美容部員のススメ
「結構するなぁ・・・」
そう呟きながらカウンター代わりのショーケースの天板に並べられた人形の衣装の中から白いブラウスとスカート、そして無難だと思う紺色のワンピースを選んだ。
「こんなんでどう?」
『そうだよなぁフリフリレースだけは勘弁して欲しいなとは思っていたんだ』
ブラウスとスカートとワンピース・・12000円弱かぁ
「経費で落ちるんでしょうね?」
一応確認しておかないと危なくてしょうがない。
『領収書持っていけば大丈夫だ、経理課で払ってもらえる』
それを聞いて安心した。
「そう言えば俺の日当って出るんですか?」
『一応捜査協力費で出る筈だ。金額は俺は知らないけれど。
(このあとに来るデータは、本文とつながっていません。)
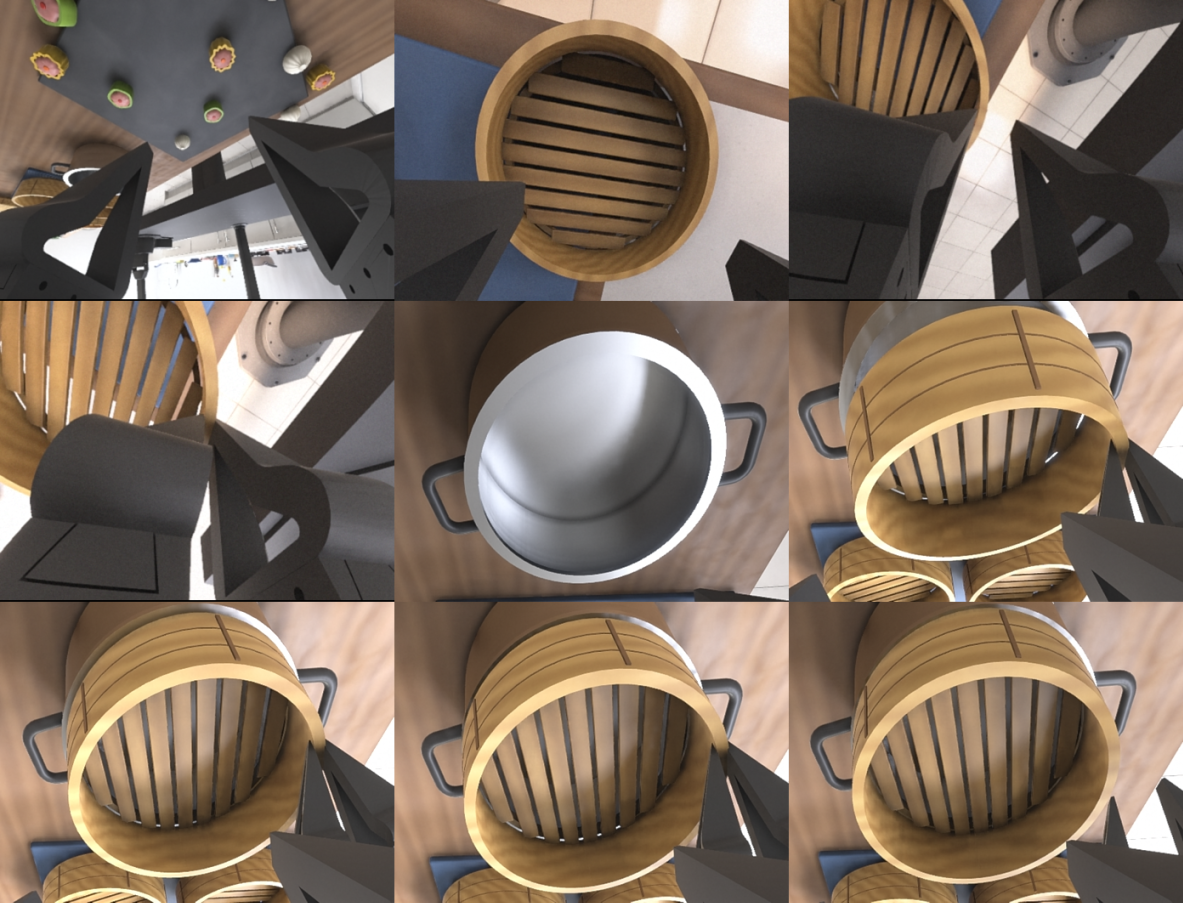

』
じゃあ、これ下さい、と口を開こうとした丁度その時に女店員が口を開いた。
「下着、どうしますかぁ?」
「えっ?下着??」
目の前に様々な色と形の下着を並べ始めた。
様々なブラ、そしてショーツ。
人差し指の先ほどの小さなサイズの下着たちの群に年甲斐もなくドギマギしてしまう。
「人形にも下着っているんですか?」
「あらら、大切な彼女、ノーパンで過ごさせるんですかぁ?」
「べ、別に彼女なんかじゃないです!」
『俺が彼女なワケないだろう!』
2人慌てて否定する姿に店員はキョトンとしてみている。
もっとも吉澤の声は店員に届くワケも無かったが。
それよりいきなり奇声をあげた高梨に遠くから覗き込む人がチラホラと生まれてしまった。
・・・帰りたい。一刻も早くこの場から立ち去りたい。え。。
多分、おそらくなんだけど店員さんが言った『彼女』という言葉はガールフレンドという意味ではなくSheなだけだったんだと思う。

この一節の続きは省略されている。